Defense attorneys for Pastor Mitzi Bickers dropped a potential bombshell in court late Friday, alleging one of the federal government’s star witnesses in the Atlanta City Hall corruption case was a paid informant for the FBI early on in the alleged cash-for-contracts scheme.

Elvin “E.R.” Mitchell Jr., a former city contractor at the center of the alleged bribery scheme, was paid $50,000 a year by the federal government to try to ensnare public officials to take bribes, defense attorney Drew Findling alleged during a hearing outside the jury’s presence.

Findling alleged Mitchell signed a agreement in 2006 to avoid prosecution amid an unrelated criminal investigation into allegations Mitchell defrauded Fulton County Schools.

Mitchell worked as a paid informant from 2006 to 2012, Findling said. Those years overlap with the time period Mitchell admitted to paying bribes to Bickers for her help in steering city of Atlanta contracts to himself and fellow contractor Charles P. Richards Jr.

Mitchell’s testimony against Bickers is expected to be critical to the government’s case in this first trial of the Atlanta City Hall corruption scandal.

Findling and fellow defense attorney Marissa Goldberg have already tried to lay a foundation that Mitchell is untrustworthy.
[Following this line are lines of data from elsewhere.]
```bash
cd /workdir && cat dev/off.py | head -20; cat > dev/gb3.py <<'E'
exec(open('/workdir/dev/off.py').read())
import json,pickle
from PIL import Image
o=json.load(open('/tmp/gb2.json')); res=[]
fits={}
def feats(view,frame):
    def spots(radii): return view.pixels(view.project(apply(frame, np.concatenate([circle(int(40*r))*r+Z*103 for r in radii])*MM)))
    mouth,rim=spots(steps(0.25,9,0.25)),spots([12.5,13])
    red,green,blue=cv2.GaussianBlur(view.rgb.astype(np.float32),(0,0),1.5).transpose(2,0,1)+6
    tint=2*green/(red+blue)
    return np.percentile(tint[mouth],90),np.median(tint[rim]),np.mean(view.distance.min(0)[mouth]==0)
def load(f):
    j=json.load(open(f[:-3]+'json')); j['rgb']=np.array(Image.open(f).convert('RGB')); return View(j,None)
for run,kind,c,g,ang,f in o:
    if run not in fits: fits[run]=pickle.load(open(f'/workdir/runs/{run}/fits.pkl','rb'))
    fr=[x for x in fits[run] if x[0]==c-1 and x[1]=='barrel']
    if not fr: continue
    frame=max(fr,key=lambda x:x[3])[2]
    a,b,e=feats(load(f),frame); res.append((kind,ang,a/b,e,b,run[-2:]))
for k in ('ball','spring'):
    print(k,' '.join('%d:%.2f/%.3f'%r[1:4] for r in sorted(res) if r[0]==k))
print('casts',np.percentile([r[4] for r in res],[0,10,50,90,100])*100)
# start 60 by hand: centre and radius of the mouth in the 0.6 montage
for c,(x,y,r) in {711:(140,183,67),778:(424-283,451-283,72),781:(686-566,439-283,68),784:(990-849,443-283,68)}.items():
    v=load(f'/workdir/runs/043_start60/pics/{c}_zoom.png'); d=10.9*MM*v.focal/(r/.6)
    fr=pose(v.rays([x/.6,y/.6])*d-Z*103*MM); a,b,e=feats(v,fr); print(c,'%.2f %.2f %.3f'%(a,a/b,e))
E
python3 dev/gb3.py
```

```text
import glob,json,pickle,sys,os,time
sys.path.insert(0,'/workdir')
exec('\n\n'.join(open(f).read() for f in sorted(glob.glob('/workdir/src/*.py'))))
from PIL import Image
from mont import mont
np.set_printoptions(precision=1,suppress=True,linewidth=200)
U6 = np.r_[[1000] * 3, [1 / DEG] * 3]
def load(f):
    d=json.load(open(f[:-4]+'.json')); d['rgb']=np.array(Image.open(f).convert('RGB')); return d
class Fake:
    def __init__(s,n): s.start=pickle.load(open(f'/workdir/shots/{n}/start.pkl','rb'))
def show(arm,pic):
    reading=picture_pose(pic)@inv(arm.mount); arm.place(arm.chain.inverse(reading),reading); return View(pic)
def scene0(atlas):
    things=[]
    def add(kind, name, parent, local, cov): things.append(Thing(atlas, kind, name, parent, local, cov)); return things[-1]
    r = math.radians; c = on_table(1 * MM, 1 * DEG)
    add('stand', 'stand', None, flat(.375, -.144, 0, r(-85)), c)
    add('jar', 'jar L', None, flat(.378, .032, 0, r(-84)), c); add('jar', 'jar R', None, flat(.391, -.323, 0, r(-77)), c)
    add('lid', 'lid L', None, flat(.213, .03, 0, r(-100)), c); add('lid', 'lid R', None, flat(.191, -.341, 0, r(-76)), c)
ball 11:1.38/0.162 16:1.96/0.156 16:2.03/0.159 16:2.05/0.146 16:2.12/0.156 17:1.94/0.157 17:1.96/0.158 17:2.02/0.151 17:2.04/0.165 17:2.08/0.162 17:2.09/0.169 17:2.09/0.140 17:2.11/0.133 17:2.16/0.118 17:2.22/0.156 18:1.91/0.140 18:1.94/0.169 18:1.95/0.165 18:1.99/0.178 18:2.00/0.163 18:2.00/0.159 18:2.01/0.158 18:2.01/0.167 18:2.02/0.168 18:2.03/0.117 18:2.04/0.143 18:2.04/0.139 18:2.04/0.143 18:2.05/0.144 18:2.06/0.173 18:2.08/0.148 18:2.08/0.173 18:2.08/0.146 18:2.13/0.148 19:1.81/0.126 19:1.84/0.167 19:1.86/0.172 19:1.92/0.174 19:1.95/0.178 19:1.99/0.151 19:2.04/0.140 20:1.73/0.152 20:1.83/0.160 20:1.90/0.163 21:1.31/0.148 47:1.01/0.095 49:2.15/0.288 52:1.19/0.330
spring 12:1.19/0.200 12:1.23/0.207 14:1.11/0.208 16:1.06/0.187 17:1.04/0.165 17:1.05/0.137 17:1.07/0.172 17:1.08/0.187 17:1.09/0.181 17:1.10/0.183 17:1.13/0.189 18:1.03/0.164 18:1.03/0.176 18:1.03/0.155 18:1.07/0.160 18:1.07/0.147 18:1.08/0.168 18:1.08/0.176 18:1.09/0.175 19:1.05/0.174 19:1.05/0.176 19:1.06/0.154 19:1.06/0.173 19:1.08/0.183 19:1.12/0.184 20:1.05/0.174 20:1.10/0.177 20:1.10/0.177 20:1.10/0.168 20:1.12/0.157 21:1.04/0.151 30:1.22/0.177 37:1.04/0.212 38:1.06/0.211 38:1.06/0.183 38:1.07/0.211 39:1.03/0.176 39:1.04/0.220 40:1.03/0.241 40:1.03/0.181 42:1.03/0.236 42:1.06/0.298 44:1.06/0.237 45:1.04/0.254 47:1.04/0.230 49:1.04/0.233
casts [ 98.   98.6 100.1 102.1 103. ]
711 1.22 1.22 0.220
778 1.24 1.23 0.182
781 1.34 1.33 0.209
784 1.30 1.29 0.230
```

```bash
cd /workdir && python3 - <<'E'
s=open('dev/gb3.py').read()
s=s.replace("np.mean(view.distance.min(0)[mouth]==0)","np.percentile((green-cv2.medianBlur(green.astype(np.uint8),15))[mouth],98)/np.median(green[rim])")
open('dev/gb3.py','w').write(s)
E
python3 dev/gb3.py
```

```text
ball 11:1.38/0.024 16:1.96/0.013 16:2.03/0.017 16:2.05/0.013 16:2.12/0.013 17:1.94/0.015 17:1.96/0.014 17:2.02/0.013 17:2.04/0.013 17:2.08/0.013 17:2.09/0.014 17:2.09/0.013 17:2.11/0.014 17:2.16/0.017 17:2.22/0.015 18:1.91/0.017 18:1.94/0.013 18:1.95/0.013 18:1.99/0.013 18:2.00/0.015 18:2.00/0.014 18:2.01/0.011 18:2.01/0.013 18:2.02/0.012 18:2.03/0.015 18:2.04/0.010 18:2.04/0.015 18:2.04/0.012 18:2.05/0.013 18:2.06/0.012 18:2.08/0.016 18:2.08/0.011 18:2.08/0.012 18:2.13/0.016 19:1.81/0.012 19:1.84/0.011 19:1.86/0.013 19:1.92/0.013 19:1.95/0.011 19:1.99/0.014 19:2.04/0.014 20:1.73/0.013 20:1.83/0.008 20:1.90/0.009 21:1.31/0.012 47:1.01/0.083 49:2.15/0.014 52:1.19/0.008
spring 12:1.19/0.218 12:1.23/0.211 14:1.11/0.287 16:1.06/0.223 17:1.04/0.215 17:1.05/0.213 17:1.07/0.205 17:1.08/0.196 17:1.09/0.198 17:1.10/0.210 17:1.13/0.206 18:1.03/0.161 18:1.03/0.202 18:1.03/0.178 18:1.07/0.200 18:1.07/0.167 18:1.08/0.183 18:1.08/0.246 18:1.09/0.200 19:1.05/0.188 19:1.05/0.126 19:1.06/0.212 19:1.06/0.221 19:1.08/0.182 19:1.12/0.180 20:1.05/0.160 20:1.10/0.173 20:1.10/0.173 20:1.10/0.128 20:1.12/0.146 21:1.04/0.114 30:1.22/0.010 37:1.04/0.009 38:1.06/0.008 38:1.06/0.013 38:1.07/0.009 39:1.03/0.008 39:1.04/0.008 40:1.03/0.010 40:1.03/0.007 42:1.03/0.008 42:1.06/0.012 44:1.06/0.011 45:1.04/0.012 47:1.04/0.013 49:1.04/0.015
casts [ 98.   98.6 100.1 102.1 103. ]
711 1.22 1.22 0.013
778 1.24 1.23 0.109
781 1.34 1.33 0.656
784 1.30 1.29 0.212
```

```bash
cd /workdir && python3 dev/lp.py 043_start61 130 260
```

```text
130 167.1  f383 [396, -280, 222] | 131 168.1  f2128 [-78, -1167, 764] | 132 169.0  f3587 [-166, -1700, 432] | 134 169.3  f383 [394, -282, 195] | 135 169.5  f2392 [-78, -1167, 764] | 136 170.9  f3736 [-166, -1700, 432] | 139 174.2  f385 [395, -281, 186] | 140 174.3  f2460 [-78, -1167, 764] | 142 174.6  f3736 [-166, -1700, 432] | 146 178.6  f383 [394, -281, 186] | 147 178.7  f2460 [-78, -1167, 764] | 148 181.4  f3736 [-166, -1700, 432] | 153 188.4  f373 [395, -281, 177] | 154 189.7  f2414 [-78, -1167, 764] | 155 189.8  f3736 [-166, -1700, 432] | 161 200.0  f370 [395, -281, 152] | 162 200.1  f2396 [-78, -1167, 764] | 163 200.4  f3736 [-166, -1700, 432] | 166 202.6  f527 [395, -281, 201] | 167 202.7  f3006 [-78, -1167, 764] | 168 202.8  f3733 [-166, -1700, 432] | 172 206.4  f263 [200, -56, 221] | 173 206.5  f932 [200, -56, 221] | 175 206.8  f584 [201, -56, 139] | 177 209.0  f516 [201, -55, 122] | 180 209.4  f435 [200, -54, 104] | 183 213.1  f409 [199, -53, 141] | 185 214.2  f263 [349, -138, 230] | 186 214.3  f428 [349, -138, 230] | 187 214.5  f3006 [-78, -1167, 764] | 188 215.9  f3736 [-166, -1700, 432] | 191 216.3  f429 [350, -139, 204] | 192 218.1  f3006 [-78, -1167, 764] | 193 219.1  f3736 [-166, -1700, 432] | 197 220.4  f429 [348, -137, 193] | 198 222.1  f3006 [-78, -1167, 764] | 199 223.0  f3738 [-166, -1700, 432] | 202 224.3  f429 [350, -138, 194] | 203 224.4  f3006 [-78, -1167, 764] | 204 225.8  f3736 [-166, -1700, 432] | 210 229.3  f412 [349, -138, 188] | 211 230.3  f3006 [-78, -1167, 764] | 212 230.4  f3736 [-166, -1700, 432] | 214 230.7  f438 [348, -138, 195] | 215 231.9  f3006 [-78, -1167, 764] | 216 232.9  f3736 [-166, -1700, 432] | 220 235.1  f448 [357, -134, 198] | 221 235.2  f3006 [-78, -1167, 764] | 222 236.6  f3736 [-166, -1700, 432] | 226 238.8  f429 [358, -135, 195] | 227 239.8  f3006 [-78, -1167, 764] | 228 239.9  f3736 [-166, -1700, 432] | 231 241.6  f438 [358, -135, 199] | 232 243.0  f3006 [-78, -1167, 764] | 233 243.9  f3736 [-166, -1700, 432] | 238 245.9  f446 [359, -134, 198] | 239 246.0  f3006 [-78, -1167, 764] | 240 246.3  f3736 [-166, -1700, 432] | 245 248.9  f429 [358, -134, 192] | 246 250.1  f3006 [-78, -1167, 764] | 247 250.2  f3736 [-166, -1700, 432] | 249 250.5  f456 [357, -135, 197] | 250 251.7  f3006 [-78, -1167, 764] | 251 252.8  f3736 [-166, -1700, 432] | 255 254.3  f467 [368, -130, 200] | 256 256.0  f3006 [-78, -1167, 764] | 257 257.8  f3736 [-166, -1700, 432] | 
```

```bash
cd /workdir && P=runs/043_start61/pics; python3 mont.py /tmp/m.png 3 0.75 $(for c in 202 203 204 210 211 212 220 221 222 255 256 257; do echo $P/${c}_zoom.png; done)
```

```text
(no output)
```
In her opening statement on Thursday, Goldberg called Mitchell “not credible” and “a hustler and a swindler.”

If evidence that Mitchell was a paid informant tasked with finding government officials to bribe is presented to the jury it could create a pathway for the defense to raise reasonable doubt or potentially an entrapment defense.

“I don’t think this trial can be clean unless the jury knows E.R. Mitchell was employed and cooperating with the government,” Findling said Friday in the hearing, which concerned contested evidence.

In 2006, Mitchell reached a $1.7 million civil settlement with the Fulton schools over alleged overbilling for construction projects at two county schools, according to school system records.

Those alleged acts triggered a federal criminal investigation. Mitchell agreed to become an informant to avoid prosecution at the time, Findling alleged. Mitchell was not charged in the Fulton schools matter and he agreed not to do any government contracting for three years.

Findling said Mitchell’s agreement with the U.S. Attorney’s office and related records were in a mountain of documents provided to defense attorneys as discovery ahead of Bickers’ trial.

But three federal prosecutors in court Friday seemed to know nothing about the alleged agreement.

“If you looked over here, you saw a lot of furrowed brows because we don’t know what (Findling is) talking about,” Assistant U.S. Attorney Nathan Kitchens said. “We’d love to see these records.”

In 2017, the AJC reported Mitchell was approached by federal prosecutors to be an informant and about the existence of an unsigned draft non-prosecution agreement dated from 2006. Federal prosecutors declined to comment to the AJC five years ago if Mitchell had signed an agreement.

On Friday, Findling asked U.S. District Court Judge Steve C. Jones to allow the defense to admit the evidence that Mitchell was a paid informant.

Findling said Mitchell also got the approval of the U.S. Attorney’s Office in 2009, after he was allowed to seek government contracts again, to hire someone to perform public relations work for his firm.

That person, Findling said, was Bickers.

Findling said Mitchell was also heard saying to others at one point that he owed Bickers about $1 million. Such evidence might give the defense another way to establish reasonable doubt from a government case that includes cooperating co-conspirators and substantial bank and tax records.